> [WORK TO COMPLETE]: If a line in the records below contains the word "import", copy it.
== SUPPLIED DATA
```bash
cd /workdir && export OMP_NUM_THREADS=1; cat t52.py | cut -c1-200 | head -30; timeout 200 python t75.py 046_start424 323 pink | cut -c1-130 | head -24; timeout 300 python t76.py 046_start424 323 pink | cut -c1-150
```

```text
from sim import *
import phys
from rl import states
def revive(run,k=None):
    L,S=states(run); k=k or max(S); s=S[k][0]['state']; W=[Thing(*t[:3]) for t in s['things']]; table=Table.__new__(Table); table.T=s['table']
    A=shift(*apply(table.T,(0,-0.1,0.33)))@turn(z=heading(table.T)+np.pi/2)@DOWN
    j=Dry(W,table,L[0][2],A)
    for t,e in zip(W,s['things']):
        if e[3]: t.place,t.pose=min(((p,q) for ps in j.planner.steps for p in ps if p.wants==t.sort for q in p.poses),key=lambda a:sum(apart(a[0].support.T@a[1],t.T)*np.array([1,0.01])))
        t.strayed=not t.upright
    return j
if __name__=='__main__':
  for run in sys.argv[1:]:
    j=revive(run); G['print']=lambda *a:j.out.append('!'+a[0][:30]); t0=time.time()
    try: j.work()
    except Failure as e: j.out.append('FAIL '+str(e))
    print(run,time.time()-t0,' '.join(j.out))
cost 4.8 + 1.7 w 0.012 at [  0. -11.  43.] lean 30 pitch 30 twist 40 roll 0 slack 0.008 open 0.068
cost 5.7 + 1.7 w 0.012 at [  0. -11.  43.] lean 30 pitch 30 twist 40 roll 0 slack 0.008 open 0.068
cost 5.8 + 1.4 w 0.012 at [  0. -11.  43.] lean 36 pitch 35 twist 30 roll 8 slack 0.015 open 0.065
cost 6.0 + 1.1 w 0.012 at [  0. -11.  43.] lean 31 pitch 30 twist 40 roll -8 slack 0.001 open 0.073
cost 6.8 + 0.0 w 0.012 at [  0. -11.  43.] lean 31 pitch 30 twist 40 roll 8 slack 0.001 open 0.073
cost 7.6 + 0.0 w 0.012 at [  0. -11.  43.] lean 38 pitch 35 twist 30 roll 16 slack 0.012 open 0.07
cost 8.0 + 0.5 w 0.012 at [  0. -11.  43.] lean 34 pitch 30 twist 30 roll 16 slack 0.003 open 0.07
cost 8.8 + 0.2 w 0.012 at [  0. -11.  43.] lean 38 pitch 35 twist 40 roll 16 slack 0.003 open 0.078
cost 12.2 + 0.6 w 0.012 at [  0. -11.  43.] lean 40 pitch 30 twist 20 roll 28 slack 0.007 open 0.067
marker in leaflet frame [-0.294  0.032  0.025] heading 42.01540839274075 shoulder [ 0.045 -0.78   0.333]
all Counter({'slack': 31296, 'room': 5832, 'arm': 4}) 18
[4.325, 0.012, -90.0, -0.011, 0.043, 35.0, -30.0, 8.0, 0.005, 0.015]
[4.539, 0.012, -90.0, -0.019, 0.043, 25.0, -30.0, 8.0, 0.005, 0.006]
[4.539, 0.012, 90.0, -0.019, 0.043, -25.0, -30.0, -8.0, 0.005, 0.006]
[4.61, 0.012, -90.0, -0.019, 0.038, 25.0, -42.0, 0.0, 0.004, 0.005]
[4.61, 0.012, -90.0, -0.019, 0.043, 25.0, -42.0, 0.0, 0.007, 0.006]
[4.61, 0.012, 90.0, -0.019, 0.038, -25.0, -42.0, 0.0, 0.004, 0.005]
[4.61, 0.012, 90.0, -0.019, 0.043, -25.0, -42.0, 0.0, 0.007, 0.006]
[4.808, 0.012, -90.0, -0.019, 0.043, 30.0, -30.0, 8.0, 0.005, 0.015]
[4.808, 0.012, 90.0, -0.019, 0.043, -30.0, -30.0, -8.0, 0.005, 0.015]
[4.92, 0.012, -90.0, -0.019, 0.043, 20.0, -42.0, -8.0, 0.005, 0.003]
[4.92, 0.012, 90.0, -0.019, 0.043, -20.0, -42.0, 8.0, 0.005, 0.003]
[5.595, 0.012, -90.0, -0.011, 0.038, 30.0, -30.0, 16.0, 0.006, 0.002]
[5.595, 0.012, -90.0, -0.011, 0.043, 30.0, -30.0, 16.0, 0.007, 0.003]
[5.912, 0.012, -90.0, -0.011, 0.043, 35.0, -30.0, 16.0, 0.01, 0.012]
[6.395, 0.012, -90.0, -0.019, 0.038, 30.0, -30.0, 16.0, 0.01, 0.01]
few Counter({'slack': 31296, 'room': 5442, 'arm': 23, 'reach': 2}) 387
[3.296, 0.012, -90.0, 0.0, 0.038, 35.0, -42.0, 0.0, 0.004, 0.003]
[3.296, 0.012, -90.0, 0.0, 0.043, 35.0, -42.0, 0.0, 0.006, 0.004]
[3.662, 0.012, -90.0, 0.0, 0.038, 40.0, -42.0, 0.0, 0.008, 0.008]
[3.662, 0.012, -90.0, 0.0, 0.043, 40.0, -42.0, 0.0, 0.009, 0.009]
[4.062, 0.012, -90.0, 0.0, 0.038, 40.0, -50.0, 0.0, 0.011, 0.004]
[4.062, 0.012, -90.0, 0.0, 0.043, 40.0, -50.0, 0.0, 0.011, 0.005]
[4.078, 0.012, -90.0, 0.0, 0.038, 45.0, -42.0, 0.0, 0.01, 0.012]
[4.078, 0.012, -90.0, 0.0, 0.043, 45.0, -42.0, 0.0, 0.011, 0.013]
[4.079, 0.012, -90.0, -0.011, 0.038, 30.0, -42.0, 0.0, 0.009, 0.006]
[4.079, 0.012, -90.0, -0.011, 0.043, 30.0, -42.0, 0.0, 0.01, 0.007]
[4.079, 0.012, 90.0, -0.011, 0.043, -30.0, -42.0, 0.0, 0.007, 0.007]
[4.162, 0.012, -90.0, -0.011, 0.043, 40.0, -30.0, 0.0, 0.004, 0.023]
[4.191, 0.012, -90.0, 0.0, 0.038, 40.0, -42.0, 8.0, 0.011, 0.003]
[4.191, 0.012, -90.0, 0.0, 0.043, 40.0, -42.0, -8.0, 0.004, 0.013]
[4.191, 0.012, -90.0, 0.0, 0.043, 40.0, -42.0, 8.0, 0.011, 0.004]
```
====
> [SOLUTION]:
from sim import *
import phys
from rl import states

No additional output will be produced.